Harriet, Jim's sister, married Richard Nestor from
Kaladhungi and Naini Tal and they had two
children, Ray and Vivian, who were also brought up
in the Corbett household. Christopher Edward,
Jim's brother, married Helen Mary Nestor (Richard
Nestor's sister).
John Quinton, Jim and sister
Maggie were very close and their mother called
them the 'Jam Sandwich'.
Mary Jane was Naini Tal's first estate agent negotiating
property for rent, selling plots and,
as time passed, she and Christopher William bought
land about the town on which they built houses.
These were sold from time to time to bring in a
little income.
The family were members of the church at Naini
Tal which was called St John-in-the-Wilderness.
The children were raised with the help of 'ayahs'
and as they grew up learned the local tongue and
two Indian dialects as well as Hindi. Jim became
familiar with the local religion and Hinduism.
Early on, his mother and Eugene Mary acted as
tutors to the children and the latest books were
always available for them to read. A considerable
amount of freedom appears to have been given to
the children and for Jim the surrounding jungle
must have proved a draw to him. Christopher
William retired from the post office at Naini Tal
in 1878 and was, by then, one of the city fathers.
On Thursday 16th September 1880 it started to
rain, by Saturday 19th, 33 inches had fallen,
Cheena had turned to mud with the consistency of
porridge resulting in the great landslide. The
Corbett family watched horrified from their house
on Alma expecting to be carried away at any moment
by the mud torrent.
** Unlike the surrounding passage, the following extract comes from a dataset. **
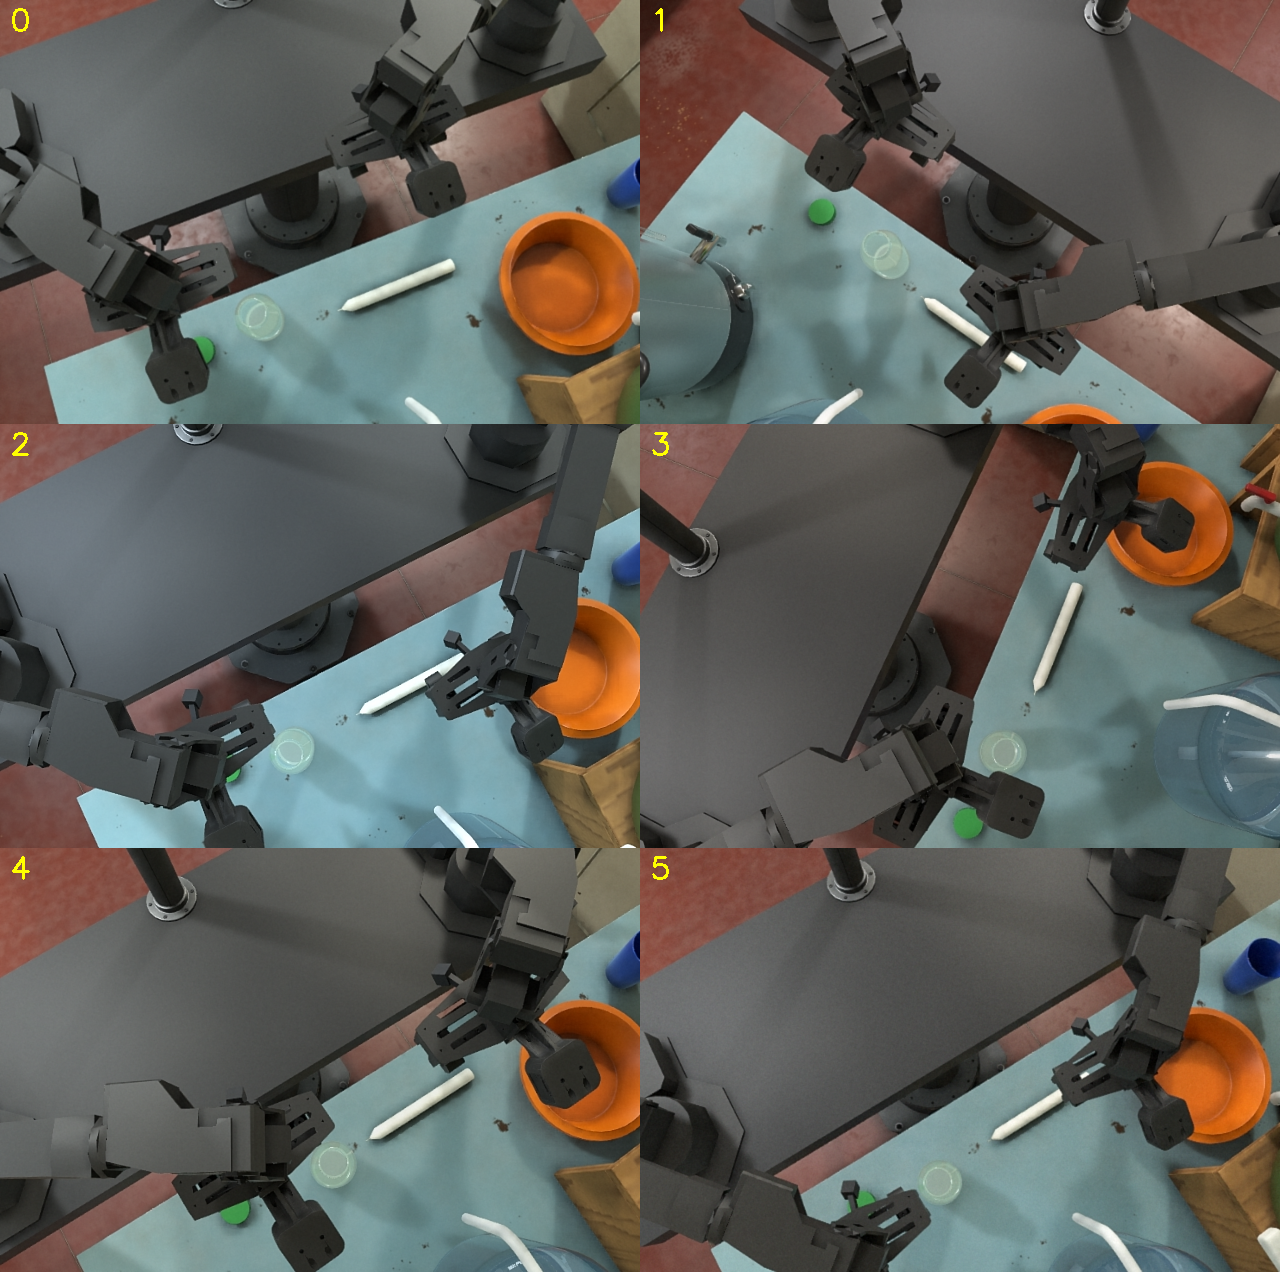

It missed them by a hundred
yards and carried away parts of the Victoria Hotel
in Naini Tal, burying several people. The side of
the hillside then became fluid and a landslip took
place carrying everything away including the rest
of the hotel and those trying to extricate those
buried in the earlier fall. 151 persons were
killed. The Corbett's house in the valley was
close to where this landslip took place.
On Easter Sunday 1881 Christopher William had
sharp chest pains and died aged 58 on
21 April. He was buried at St
John-in-the-Wilderness. Jim was six years old and
his mother, Mary Jane, was left with 9 children to
raise. After Christopher William's death they sold
their house and moved across the valley, to a spot
1000 feet higher on the safer Ayarpata. The Alma
house was dismantled and moved lock stock and
barrel to the 1.7 acre site on Ayarpata where Mary
had bought a plot in 1871. They named their new
home Gurney House (ref 113 De on the map of Naini
Tal). There was also enough room on this plot to
build another house to rent called Clifton (ref.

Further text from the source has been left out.